そうそう。カレンも、そして観客の私たちも迷宮入りしたこともアリスが象徴していたようなカンジですよね。
2人の友情(やっぱりそれ以上の特別な関係という説もありますが)と思いやりにはグッときましたよね。名コンビって、実際は仲が悪かったりすることもあるのだろうけど、複雑な感情・関係性が絡み合う中で、この2人の奥底の結びつきは真のものだったという事実にはやられましたー。これが女同士だったら、たぶんまず相談をして、こんな事態にならなかったかもという気がしますー。
Commented by CaeRu_noix at 2006-01-29 23:09
tangerine さん♪
アリスのシーンはまるで夢であるかのように幻想的でしたよねぇ。夢だったらどんなによかったことが・・・。ドラッグのせいとはいえ、あんな体験をしてしまうのは衝撃的でしたよね。

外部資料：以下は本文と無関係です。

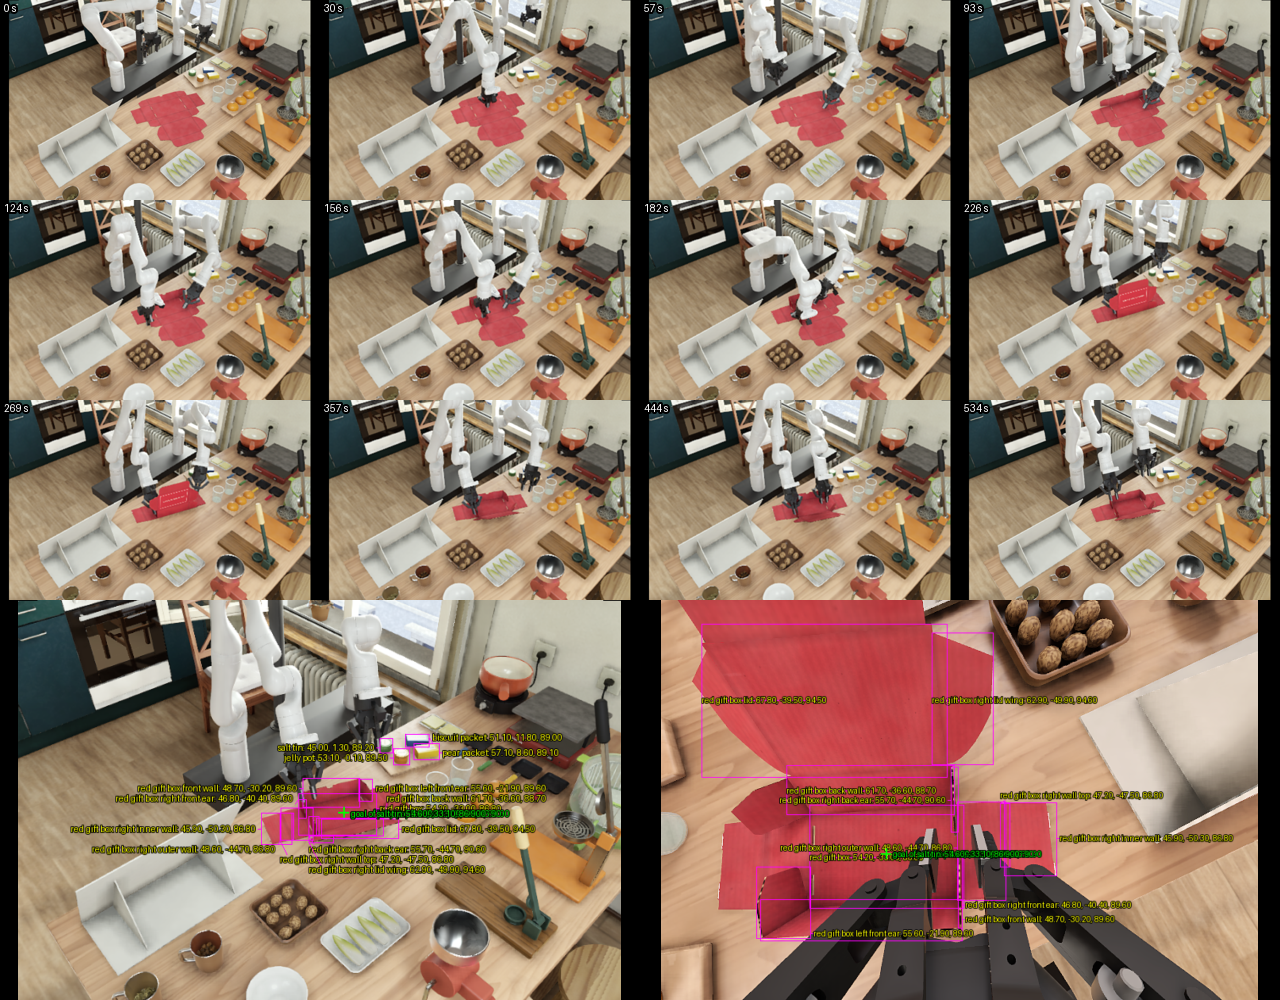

活きたロブスターも最初は確かに羨ましかったですよね。ホテルのスイートで贅沢三昧はよさげだけど、ドラッグでトリップしての乱痴気騒ぎはちょっと怖いものがありました。表舞台の人気者が裏ではこうやって羽目をはずしていくというのも実にリアル。ある意味気持ちワルくなるほどに濃ゆい妖しい世界を味わえましたよね。
Commented by いわい at 2006-02-09 09:20 x
2人の結びつきが心に残ります。
それにしても、濃厚な人間関係と映像が息苦しかった〜。
サイケなアリスは、ヤバかったですね。
Commented by CaeRu_noix at 2006-02-09 17:48
いわい さん♪
息苦しさを感じてしまうほどの濃厚な世界でしたよねぇ。
アヤしく強烈なものたちをこれでもかと見せ付けられたからこそ、
2人の絆と思いやりにはジーンときたギャップがよかったです。
こんなアリス作戦には参りましたよ。